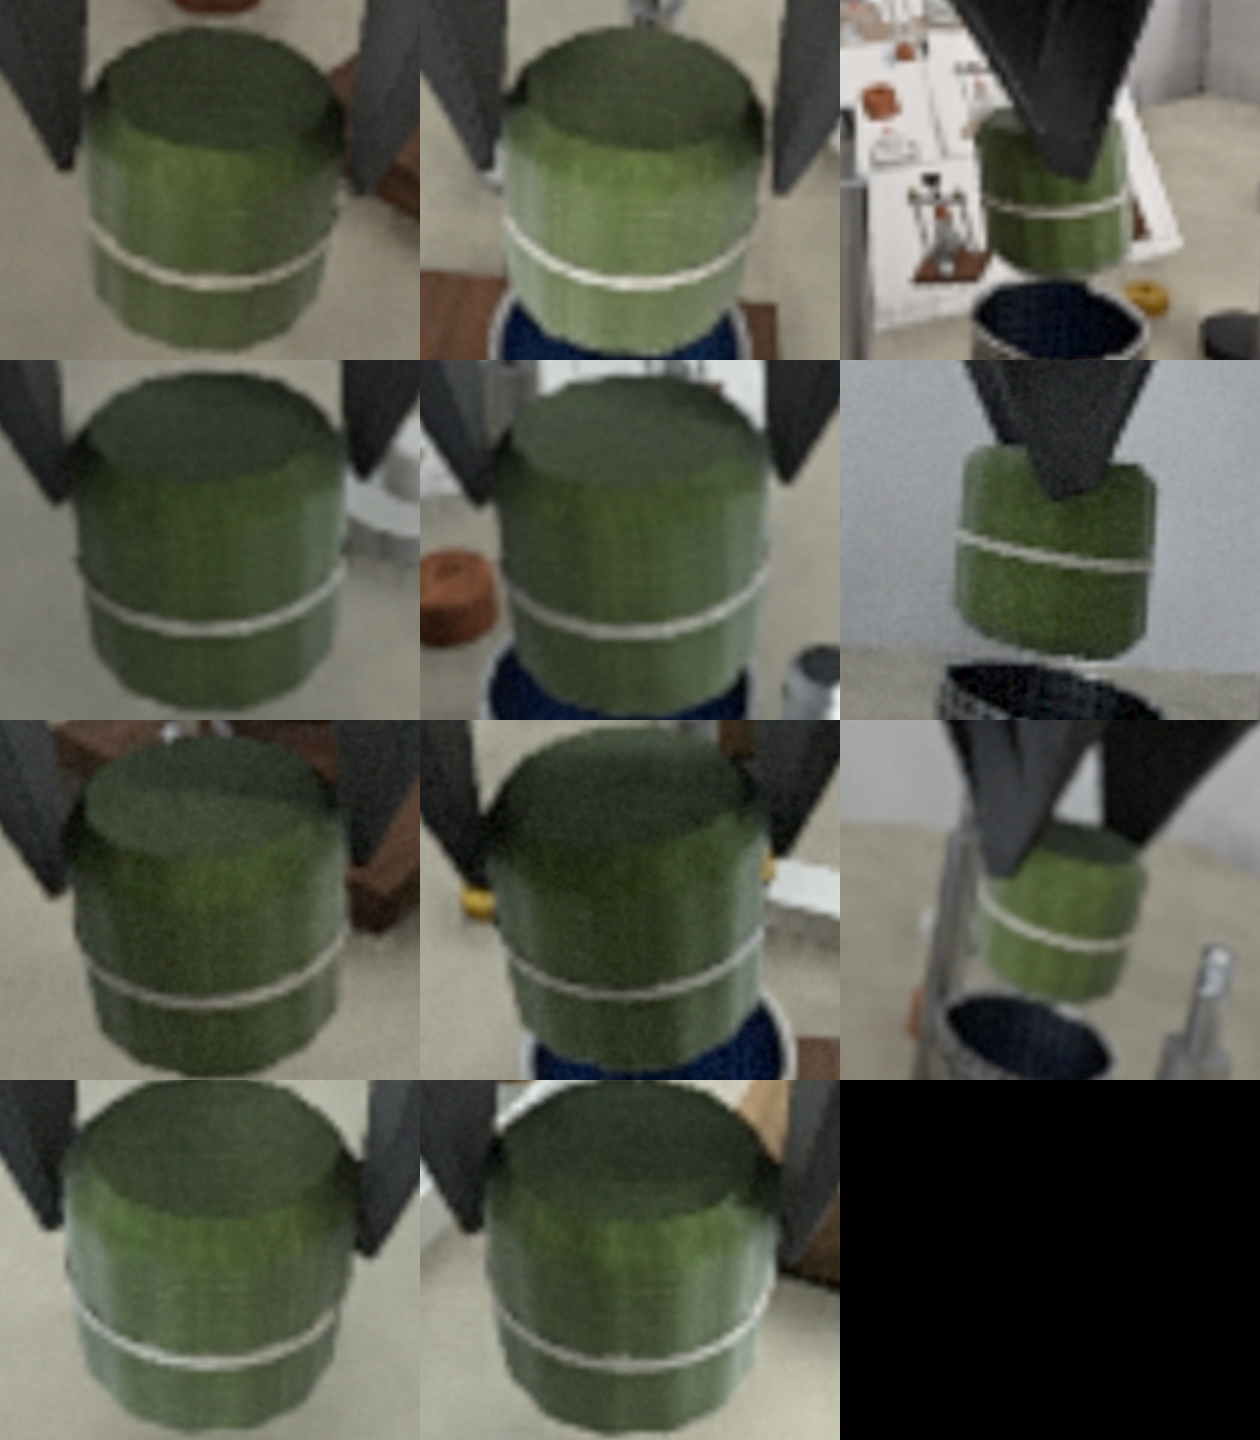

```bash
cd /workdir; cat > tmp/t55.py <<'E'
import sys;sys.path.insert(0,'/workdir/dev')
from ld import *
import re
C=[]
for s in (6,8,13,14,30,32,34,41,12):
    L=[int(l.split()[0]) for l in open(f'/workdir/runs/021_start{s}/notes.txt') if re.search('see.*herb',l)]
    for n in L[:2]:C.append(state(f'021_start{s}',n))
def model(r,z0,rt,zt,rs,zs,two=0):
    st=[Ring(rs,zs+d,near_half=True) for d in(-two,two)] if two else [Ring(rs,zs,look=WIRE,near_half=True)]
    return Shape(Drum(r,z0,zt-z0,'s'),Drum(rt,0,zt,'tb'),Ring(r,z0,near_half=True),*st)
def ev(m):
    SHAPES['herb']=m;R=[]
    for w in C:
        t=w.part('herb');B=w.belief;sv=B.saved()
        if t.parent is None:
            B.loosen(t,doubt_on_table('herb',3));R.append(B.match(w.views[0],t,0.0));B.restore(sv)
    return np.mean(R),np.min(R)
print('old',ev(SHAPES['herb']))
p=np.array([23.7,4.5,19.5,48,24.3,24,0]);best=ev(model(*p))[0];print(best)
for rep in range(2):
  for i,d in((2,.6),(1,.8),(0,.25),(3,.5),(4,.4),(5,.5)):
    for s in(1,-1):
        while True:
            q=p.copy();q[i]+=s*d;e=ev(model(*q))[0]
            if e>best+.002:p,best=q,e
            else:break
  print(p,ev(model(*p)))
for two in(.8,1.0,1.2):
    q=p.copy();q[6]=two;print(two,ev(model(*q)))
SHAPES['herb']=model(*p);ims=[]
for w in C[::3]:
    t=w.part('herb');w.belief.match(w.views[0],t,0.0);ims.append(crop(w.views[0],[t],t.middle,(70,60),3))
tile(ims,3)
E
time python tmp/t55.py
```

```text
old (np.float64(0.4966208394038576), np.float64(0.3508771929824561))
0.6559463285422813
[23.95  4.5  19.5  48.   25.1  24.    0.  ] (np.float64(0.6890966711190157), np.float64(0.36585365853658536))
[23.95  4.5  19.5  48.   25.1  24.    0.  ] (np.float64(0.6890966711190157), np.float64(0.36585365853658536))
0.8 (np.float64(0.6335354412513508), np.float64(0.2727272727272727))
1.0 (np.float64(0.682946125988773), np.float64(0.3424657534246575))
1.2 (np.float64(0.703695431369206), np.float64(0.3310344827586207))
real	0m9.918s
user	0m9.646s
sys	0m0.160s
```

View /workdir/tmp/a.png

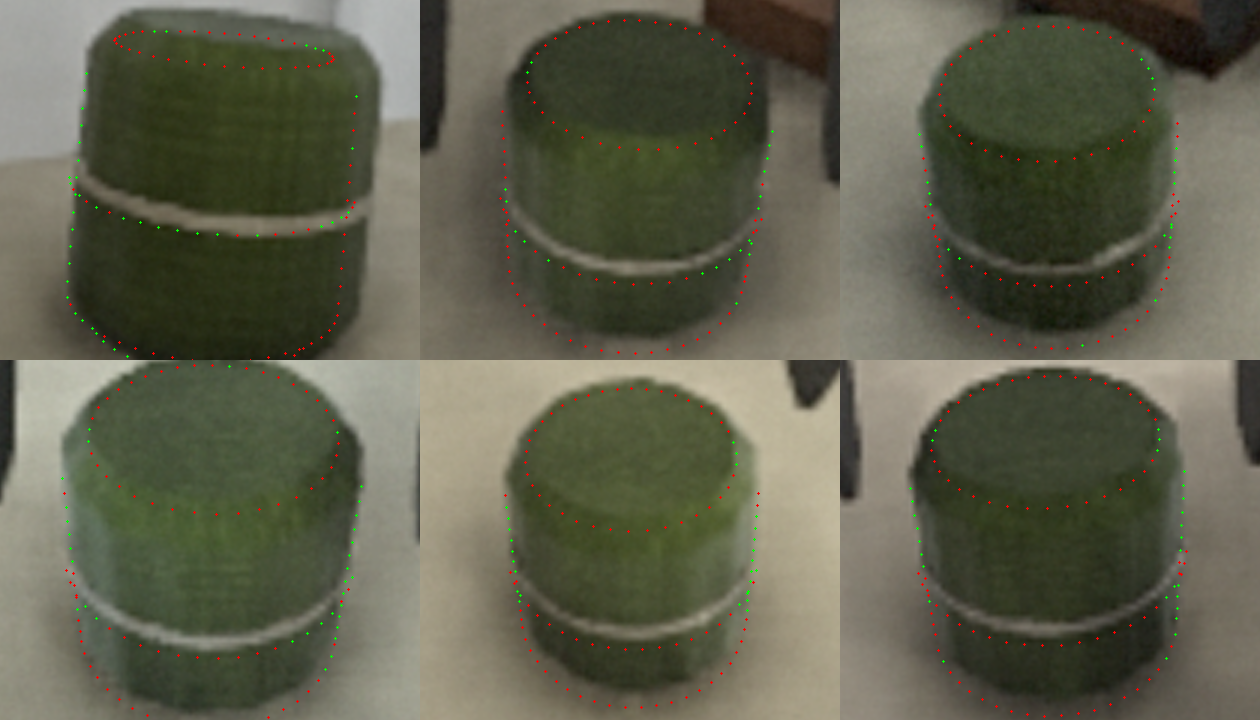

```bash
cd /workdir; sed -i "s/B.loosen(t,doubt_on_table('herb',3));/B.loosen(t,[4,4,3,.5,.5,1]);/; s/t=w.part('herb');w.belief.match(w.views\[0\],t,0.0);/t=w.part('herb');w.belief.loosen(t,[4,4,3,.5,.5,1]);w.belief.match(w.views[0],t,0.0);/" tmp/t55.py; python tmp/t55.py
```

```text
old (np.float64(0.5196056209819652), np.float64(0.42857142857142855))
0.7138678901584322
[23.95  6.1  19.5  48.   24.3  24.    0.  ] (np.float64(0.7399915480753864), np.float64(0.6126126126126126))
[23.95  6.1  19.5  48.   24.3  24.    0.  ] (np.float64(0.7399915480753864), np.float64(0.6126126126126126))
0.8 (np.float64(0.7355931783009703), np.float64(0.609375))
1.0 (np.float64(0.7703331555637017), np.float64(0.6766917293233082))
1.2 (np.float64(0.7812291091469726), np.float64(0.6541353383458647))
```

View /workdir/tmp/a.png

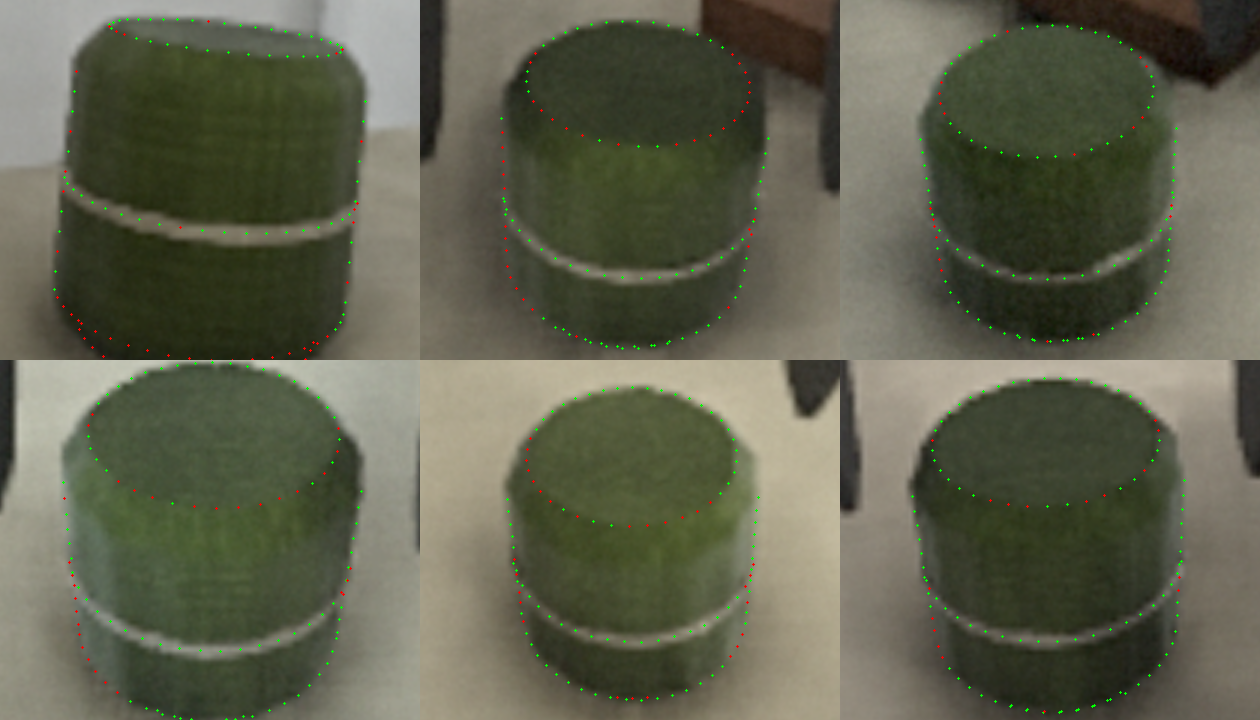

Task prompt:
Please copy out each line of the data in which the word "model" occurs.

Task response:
def model(r,z0,rt,zt,rs,zs,two=0):
p=np.array([23.7,4.5,19.5,48,24.3,24,0]);best=ev(model(*p))[0];print(best)
            q=p.copy();q[i]+=s*d;e=ev(model(*q))[0]
  print(p,ev(model(*p)))
    q=p.copy();q[6]=two;print(two,ev(model(*q)))
SHAPES['herb']=model(*p);ims=[]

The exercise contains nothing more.